Il palinsesto di questa radio è davvero di qualità. Presenza sul territorio e inviati in Europa e nel mondo riescono a coprire i principali eventi. Le trasmissioni di intrattenimento e musicali sono sempre alternative e divertenti. Nessuna radio in Italia trasmette contenuti simili a Radio Popolare.

Grazie al “microfono aperto” tutti possono telefonare e commentare in diretta e senza filtri di redazione.

La radio logicamente è antifascista, antirazzista, promotrice dell’uguaglianza di tutti gli uomini e le donne. 

Io l’ho conosciuta circa dieci anni fa, quando venni ad abitare in provincia di Milano. Da qualche anno sono abbonato e invito anche voi a farlo.

La campagna abbonamenti è aperta.
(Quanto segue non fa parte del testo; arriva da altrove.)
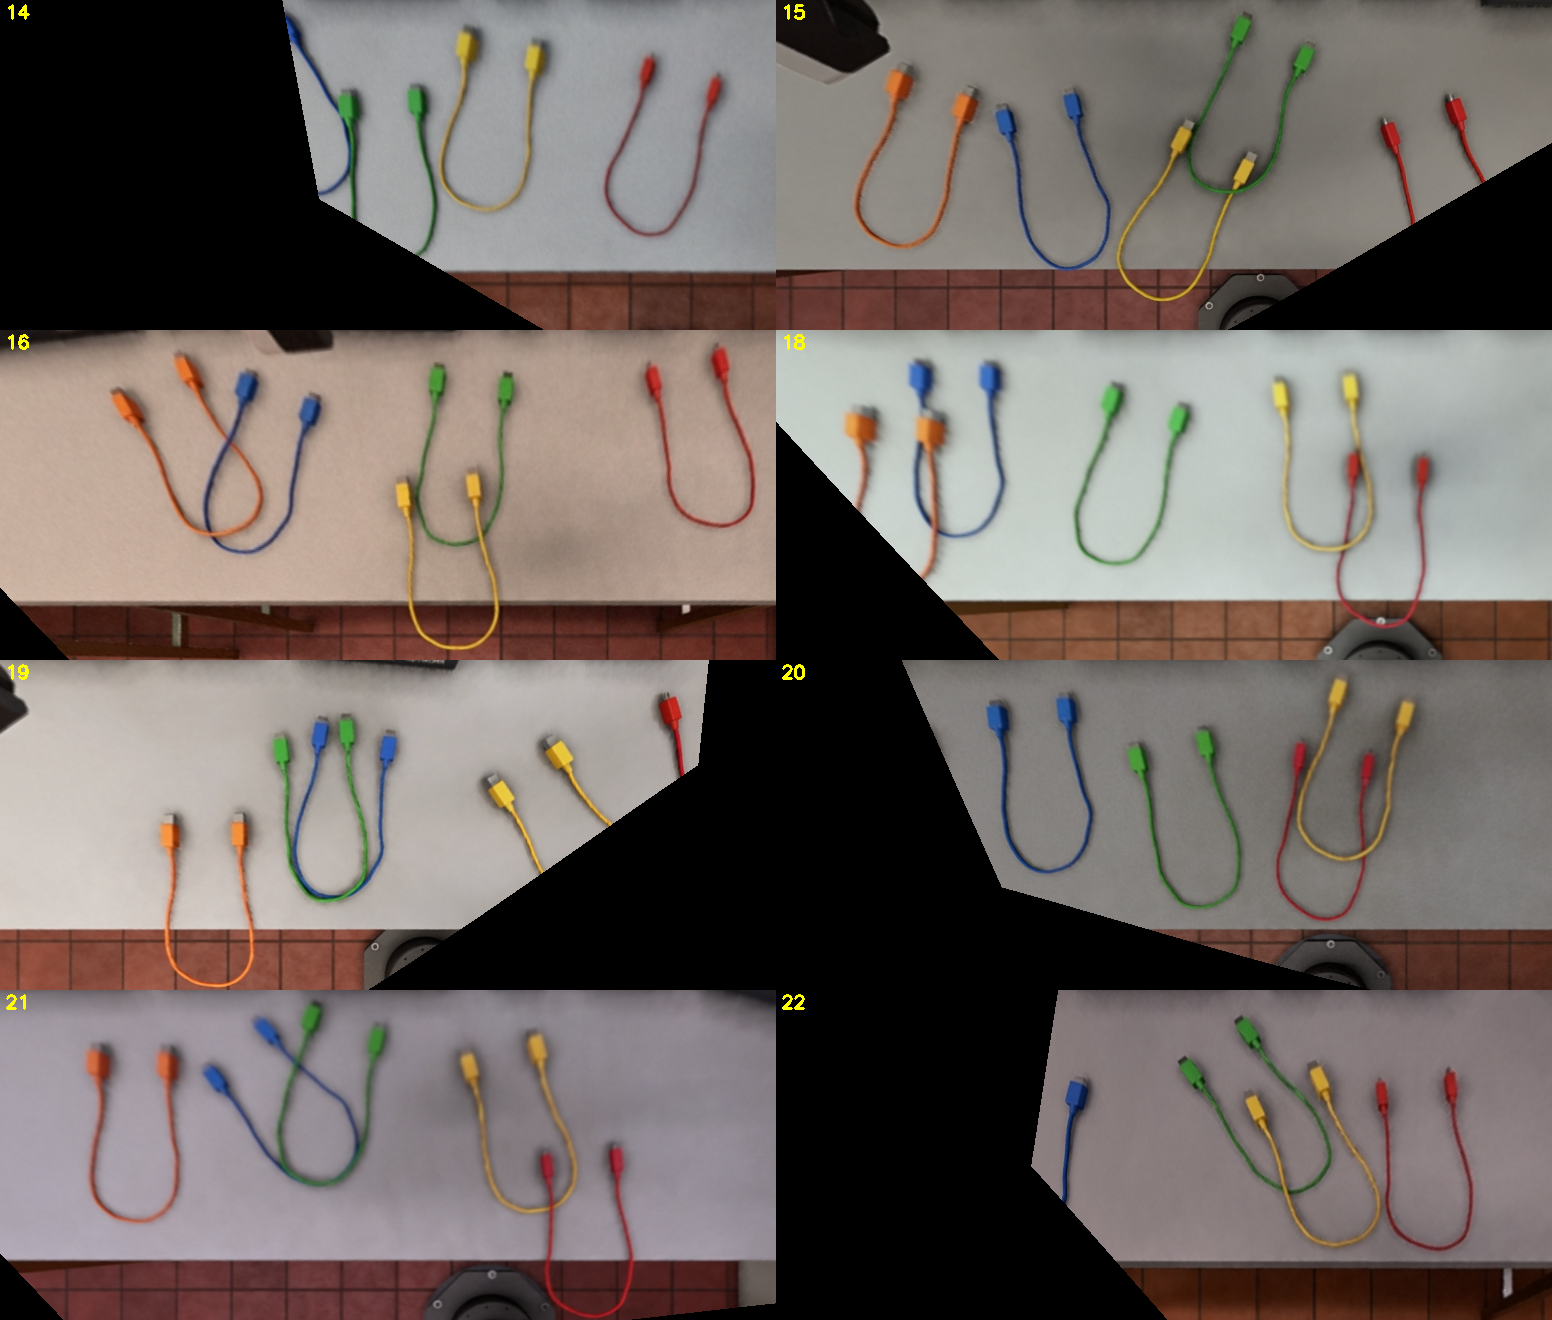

Se siete anche voi, come me, antifascisti, antirazzisti, liberi, sostenitori dell’uguaglianza tra gli uomini; se anche voi volete un mondo migliore, abbonarsi a Radio Popolare è il modo migliore per iniziare a costruirlo.

Potreste chiedervi: “perché dovrei pagare per ascoltare qualcosa che potrei ascoltare gratis?”. La risposta è: ascoltate la radio sintonizzandovi su FM 107,60 oppure in streaming e capirete che è necessario che tutti contribuiamo per evitare la scomparsa di una voce libera, una realtà rara dei nostri tempi.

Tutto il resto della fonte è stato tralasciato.